Potem sprawca miał ją skrępować. - Był owinięty w pasie drutem. Zdjął go i związał mi ręce. Powiedział też, że będzie bolało, ale musi, żebym mu nie uciekła. Na koniec założył mi czapkę na oczy, to miało być dla jego bezpieczeństwa - dodaje pracownica lokalu.
Mężczyzna wykorzystując moment, że w lokalu nie było innych klientów, skradł z baru pieniądze. Śledczy nie chcą powiedzieć jaka kwota padła łupem złodzieja. Jak nieoficjalnie dowiedział się reporter TVN24, może chodzić nawet o kilka tysięcy złotych.
- 38-latek nie działał sam. Miał wspólnika, który czekał na niego przed lokalem - mówi Mariusz Sidorkiewicz, reporter TVN24, który zajmuje się tą sprawą.
Znasz go?
Jak dowiedział się reporter TVN 24, policjanci wstępni wytypowali kim może być sprawca rozboju. Mimo to dalej proszą o udostępnianie nagranie z monitoringu oraz przekazywanie informacji dotyczących podejrzanego. - Otrzymujemy sygnały w tej sprawie. Każdą informację sprawdzamy. Na razie nie udało się ująć sprawcy - mówi mł.asp. Justyna Skrobiszewska z policji w Golubiu-Dobrzyniu.

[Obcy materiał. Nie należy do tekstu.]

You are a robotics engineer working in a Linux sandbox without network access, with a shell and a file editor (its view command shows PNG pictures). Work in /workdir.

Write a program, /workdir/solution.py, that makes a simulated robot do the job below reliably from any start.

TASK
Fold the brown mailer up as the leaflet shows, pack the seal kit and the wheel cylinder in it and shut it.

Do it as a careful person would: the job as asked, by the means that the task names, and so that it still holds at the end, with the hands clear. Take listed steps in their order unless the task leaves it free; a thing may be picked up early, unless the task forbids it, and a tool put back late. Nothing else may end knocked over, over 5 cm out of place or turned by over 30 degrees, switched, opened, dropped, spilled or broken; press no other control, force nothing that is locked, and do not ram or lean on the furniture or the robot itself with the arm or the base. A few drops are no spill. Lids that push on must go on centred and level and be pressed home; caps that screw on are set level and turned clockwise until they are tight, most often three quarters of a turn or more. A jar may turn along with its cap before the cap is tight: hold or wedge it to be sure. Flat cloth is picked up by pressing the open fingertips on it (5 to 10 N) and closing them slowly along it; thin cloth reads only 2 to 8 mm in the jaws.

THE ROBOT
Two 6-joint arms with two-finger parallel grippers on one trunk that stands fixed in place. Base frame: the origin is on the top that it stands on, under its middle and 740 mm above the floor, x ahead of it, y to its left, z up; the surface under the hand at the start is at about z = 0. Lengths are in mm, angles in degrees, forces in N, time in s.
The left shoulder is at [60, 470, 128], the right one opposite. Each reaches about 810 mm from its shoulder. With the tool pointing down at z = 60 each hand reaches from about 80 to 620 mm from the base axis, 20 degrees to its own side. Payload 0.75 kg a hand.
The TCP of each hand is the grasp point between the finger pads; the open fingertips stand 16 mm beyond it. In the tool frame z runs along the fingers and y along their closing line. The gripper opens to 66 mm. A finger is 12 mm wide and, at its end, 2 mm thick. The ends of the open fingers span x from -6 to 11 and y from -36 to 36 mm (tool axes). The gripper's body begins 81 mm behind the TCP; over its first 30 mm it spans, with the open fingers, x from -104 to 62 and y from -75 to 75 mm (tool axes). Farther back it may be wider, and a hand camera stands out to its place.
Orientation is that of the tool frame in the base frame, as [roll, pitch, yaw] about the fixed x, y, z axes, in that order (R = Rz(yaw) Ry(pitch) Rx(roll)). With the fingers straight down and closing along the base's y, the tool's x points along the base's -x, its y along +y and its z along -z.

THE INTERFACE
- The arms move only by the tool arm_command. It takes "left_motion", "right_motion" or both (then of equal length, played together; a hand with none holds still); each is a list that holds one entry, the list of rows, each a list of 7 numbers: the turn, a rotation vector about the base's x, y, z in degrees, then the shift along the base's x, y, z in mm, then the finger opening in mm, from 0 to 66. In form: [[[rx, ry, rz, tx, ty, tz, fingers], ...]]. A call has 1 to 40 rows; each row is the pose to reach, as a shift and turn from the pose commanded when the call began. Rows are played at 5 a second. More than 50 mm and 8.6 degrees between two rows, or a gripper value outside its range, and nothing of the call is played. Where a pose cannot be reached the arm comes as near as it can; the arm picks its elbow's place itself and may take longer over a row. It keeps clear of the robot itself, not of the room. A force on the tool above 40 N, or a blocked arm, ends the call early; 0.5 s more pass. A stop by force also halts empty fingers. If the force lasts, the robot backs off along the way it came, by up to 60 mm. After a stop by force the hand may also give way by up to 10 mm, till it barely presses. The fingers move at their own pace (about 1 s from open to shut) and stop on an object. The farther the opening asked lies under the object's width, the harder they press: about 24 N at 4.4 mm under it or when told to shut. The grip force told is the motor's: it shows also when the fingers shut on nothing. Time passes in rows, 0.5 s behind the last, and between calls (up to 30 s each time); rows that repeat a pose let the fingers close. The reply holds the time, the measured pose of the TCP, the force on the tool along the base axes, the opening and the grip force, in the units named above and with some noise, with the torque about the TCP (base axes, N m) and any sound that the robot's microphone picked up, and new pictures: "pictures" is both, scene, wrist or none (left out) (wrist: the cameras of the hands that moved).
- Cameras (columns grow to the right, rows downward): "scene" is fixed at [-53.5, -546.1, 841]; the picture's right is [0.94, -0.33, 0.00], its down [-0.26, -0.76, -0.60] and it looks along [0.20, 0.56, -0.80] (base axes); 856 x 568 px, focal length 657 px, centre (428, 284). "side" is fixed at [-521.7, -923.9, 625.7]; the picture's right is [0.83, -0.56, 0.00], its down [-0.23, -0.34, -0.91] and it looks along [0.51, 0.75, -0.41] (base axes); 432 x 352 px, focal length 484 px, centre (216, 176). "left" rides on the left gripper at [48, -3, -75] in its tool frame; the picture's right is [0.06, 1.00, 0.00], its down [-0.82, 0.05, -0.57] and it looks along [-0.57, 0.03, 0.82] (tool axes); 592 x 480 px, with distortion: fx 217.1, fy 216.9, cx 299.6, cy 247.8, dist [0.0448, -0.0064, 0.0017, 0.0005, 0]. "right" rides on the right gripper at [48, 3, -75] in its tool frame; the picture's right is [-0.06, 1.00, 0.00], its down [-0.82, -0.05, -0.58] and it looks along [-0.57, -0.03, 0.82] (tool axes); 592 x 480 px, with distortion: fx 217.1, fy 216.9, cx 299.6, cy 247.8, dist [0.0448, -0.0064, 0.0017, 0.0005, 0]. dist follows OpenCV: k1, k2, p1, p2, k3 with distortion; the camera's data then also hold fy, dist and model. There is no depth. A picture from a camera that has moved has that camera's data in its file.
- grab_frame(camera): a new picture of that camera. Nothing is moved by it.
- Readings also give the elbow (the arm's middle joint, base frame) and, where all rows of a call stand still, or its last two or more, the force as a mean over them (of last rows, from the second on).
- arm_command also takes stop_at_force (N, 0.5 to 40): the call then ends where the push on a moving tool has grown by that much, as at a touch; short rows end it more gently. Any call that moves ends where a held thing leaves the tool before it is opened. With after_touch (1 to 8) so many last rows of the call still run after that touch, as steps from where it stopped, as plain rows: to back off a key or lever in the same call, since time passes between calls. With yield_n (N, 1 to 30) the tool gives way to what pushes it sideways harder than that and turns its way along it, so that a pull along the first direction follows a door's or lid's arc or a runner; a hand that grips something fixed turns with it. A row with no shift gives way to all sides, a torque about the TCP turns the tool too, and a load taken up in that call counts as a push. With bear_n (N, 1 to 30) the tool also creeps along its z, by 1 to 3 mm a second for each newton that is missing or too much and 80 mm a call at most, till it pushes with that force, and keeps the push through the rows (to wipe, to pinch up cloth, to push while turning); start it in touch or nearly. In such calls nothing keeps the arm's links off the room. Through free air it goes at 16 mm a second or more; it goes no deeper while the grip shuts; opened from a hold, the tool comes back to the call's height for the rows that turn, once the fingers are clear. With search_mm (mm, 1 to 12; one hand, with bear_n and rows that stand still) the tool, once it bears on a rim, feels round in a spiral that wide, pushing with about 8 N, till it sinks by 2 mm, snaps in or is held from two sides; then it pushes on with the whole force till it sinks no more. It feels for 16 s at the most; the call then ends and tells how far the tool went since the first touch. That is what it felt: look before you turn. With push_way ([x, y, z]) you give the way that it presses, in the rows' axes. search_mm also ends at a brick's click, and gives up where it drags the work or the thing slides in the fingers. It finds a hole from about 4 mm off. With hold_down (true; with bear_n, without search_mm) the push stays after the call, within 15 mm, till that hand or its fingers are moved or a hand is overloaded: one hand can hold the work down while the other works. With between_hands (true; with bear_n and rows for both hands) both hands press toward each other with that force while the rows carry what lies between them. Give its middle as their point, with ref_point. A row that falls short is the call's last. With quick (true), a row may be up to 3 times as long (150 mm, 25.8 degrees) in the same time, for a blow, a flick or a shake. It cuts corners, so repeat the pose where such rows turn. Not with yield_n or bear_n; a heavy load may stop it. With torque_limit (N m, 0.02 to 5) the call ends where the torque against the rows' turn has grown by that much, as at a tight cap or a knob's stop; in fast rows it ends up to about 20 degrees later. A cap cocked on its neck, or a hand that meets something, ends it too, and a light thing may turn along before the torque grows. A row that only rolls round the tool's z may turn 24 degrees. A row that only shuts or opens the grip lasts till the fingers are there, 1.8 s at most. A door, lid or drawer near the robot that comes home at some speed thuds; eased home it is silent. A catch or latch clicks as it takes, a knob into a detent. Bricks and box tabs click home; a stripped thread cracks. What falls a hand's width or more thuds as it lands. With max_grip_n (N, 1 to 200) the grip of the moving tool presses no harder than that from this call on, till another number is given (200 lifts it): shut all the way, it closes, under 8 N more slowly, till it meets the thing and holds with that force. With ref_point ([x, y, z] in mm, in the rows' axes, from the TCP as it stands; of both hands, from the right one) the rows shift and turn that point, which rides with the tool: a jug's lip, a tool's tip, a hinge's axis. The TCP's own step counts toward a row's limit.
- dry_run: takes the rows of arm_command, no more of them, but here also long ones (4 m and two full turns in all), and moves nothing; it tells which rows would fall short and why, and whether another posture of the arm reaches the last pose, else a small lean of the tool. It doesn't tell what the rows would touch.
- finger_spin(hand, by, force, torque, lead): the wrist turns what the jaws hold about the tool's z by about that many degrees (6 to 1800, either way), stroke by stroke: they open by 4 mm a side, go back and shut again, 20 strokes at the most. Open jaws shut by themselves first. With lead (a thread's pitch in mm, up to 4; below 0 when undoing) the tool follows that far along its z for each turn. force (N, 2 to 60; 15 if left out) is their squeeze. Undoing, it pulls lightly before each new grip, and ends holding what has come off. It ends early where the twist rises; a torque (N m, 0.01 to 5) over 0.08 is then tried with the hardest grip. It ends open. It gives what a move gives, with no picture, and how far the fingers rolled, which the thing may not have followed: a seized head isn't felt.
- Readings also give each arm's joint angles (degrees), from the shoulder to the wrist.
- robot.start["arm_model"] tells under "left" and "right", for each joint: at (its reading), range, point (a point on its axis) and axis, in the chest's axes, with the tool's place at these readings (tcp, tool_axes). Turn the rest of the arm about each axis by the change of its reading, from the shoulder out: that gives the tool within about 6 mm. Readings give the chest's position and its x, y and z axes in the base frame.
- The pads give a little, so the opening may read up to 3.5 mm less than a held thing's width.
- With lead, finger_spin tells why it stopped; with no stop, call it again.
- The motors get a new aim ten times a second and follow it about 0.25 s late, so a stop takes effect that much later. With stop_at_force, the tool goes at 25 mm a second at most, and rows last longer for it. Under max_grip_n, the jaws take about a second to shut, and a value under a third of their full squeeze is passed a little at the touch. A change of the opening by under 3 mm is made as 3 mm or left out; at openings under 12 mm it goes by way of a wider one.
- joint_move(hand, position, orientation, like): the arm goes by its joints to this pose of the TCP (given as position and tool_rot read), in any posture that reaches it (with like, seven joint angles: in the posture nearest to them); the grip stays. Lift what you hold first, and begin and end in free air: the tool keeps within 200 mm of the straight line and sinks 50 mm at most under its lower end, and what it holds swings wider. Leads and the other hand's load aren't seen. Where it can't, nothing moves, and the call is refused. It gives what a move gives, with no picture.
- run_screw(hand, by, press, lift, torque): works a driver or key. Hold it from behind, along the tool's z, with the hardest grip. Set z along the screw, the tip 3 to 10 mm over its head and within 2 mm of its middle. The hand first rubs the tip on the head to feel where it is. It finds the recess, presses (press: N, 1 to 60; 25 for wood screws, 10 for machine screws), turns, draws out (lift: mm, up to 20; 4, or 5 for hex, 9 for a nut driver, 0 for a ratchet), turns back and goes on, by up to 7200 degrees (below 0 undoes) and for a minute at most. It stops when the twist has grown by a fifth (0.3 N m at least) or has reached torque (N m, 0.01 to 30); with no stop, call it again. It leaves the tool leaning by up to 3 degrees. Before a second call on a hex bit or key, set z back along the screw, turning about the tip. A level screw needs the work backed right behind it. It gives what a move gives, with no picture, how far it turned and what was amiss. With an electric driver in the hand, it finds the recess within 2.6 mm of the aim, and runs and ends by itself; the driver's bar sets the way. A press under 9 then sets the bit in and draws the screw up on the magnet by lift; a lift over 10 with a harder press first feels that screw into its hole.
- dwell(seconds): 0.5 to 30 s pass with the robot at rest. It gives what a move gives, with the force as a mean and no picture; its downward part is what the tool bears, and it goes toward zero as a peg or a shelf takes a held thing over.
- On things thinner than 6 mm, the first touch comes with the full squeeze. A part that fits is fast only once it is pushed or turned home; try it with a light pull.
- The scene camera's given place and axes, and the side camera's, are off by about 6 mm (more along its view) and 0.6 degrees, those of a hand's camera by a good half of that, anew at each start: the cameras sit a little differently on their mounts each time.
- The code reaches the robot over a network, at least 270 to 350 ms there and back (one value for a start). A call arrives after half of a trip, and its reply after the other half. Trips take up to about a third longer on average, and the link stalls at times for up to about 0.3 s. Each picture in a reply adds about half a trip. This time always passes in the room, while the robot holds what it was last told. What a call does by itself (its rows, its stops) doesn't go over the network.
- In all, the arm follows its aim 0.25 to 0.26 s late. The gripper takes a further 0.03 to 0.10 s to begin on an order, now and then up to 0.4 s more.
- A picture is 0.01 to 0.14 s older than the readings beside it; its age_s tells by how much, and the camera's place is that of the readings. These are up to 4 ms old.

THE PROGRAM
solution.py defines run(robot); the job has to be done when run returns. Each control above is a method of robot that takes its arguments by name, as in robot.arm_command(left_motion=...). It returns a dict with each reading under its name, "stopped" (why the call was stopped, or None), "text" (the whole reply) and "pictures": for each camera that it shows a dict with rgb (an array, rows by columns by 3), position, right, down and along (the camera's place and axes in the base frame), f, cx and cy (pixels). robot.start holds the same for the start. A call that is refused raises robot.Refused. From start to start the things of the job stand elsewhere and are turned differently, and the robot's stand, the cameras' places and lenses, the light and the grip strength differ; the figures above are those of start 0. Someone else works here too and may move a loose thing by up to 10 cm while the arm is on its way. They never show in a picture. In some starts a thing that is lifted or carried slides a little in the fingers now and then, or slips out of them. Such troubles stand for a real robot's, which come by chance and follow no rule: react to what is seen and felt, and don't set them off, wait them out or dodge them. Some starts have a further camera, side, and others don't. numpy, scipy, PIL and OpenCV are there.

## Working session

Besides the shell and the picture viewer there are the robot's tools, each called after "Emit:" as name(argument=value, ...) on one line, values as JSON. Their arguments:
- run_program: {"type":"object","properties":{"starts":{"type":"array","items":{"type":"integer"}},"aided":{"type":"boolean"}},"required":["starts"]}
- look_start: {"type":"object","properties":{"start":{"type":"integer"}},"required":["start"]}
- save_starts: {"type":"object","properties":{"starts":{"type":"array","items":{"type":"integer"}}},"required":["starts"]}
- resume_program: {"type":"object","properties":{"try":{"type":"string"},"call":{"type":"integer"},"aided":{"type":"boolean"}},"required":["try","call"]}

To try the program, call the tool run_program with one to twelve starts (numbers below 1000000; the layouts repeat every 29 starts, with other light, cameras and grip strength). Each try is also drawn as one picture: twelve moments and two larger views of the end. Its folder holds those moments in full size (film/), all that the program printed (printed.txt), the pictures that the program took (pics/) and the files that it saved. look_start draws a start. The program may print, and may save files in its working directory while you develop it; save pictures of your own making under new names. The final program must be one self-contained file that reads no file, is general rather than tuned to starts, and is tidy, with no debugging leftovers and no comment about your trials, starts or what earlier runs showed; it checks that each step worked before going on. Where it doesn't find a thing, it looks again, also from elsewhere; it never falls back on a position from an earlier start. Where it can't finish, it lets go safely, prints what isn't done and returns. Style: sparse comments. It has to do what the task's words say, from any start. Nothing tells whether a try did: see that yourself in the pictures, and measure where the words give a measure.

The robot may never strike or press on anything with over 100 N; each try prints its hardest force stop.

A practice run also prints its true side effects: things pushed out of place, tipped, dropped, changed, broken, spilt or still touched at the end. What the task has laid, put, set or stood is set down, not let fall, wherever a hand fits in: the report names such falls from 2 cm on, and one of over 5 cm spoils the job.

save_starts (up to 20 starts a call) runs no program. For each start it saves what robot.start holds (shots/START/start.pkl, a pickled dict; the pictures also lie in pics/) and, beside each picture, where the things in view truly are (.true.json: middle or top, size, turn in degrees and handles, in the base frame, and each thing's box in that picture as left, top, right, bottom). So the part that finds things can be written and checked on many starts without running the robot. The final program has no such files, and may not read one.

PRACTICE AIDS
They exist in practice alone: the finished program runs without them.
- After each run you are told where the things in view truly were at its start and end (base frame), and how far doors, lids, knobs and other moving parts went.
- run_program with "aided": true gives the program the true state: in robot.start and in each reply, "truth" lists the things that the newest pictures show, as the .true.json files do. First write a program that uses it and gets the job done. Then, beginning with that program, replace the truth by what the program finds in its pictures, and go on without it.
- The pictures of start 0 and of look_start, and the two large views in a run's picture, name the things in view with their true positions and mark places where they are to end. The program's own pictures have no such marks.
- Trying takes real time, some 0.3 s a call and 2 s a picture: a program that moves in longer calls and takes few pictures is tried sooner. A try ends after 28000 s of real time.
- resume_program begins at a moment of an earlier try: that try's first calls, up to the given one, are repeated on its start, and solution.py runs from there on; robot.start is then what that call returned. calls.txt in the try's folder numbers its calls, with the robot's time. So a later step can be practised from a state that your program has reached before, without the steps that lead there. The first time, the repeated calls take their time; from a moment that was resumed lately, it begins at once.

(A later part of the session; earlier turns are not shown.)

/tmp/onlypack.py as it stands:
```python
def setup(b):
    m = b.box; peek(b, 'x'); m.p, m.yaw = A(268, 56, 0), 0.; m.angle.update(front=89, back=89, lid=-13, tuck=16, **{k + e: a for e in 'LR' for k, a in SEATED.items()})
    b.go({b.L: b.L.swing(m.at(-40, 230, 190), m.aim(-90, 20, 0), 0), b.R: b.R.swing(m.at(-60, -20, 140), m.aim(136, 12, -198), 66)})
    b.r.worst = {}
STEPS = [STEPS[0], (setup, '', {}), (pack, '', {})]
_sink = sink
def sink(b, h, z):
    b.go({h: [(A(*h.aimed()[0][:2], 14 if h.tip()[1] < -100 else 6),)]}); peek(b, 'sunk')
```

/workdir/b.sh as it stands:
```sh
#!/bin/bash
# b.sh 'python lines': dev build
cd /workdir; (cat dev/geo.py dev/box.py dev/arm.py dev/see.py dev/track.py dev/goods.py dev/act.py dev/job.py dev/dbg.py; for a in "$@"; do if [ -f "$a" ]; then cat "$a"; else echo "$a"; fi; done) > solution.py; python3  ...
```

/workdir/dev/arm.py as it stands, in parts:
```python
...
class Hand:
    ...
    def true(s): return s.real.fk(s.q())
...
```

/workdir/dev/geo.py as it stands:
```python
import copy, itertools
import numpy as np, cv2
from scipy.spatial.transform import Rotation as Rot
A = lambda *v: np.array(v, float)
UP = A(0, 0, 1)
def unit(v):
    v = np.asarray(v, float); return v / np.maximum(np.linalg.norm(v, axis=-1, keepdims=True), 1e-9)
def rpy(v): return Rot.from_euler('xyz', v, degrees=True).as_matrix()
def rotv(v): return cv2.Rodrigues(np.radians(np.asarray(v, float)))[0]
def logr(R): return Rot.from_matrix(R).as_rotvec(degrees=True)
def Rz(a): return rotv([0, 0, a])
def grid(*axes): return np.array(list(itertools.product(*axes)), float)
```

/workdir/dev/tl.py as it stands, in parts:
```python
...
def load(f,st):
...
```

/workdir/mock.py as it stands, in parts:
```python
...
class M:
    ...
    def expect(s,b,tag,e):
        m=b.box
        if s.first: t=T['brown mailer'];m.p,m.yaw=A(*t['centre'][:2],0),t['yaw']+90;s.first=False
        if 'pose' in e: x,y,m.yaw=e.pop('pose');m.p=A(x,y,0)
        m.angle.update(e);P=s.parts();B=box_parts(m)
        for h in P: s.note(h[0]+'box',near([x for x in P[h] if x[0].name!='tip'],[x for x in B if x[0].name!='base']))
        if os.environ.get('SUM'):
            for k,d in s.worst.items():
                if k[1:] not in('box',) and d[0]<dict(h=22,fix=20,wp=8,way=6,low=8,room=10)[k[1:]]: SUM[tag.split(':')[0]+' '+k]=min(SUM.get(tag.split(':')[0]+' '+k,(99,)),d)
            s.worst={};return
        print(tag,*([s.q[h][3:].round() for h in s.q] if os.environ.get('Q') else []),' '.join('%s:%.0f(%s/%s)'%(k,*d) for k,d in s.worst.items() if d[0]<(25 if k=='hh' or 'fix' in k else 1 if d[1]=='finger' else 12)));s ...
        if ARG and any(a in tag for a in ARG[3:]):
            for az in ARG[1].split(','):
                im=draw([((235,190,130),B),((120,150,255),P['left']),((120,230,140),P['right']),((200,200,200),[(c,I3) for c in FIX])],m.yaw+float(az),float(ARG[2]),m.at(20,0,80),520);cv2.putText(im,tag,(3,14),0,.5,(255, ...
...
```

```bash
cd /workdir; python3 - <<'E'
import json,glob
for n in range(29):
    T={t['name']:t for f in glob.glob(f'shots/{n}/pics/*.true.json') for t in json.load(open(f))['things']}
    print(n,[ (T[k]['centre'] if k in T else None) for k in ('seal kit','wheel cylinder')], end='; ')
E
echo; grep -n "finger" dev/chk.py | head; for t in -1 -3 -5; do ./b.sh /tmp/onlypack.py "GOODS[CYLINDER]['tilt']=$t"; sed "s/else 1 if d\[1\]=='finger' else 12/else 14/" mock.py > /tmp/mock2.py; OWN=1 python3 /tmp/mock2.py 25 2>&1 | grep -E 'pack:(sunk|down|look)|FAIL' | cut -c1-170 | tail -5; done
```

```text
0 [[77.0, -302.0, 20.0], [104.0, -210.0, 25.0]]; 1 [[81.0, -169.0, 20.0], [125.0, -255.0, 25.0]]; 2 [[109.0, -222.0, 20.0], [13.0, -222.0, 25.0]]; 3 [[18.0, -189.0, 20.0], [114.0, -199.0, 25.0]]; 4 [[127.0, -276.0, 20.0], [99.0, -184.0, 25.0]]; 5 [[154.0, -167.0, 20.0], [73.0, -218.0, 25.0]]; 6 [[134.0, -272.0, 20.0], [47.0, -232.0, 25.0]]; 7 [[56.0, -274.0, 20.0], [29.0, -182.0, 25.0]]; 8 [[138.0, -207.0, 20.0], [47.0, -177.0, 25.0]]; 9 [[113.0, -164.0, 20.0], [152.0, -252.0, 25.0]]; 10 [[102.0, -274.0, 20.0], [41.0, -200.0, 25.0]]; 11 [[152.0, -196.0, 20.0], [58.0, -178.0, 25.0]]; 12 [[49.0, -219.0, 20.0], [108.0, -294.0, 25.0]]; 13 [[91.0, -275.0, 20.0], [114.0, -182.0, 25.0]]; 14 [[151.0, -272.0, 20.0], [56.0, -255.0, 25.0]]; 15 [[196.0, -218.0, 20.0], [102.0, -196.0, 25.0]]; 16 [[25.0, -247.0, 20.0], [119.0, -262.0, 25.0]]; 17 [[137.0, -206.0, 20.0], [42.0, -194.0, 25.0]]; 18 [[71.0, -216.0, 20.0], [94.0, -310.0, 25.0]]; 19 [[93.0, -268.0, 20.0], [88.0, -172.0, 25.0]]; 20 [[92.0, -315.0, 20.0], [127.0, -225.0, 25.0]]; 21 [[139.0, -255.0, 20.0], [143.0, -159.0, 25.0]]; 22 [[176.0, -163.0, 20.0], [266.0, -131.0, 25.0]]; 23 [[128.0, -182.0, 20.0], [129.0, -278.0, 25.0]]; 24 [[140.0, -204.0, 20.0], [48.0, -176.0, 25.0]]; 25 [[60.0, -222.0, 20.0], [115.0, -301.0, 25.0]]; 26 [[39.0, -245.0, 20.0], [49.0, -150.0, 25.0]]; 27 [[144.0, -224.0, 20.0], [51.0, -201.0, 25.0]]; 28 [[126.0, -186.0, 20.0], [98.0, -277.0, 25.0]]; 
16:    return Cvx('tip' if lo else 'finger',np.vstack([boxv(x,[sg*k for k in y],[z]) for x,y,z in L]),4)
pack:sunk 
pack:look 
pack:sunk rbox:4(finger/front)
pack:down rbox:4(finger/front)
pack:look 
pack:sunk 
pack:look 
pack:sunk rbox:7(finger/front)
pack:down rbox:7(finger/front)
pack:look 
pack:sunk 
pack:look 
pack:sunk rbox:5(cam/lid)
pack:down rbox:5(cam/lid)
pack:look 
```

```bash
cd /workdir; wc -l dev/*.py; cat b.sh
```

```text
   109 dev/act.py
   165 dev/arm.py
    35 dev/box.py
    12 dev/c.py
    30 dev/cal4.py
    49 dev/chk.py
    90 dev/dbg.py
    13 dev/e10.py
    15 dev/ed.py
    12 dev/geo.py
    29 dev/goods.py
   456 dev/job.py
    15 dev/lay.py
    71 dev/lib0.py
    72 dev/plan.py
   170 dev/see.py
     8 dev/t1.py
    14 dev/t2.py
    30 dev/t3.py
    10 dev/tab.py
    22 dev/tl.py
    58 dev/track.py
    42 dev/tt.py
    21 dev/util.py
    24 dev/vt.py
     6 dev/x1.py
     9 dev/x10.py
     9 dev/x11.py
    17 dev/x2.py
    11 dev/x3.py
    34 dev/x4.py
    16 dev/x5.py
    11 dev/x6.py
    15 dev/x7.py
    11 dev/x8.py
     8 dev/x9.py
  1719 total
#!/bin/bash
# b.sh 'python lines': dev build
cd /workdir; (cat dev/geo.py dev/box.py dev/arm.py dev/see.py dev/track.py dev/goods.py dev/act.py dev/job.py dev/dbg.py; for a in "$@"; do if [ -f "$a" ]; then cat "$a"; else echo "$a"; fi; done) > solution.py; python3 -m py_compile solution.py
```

Funkcjonariusze apelują do wszystkich, którzy rozpoznają osobę widoczną na nagraniu, bądź osób, które posiadają jakiekolwiek informacje w tej sprawie, aby przekazały je policji osobiście bądź telefonicznie: tel. 112, 997 lub (56) 682 32 00.
Zobacz nagranie z monitoringu:
Jeśli chcielibyście nas zainteresować tematem związanym z Waszym regionem - czekamy na Wasze sygnały/materiały. Piszcie na Kontakt24@tvn.pl.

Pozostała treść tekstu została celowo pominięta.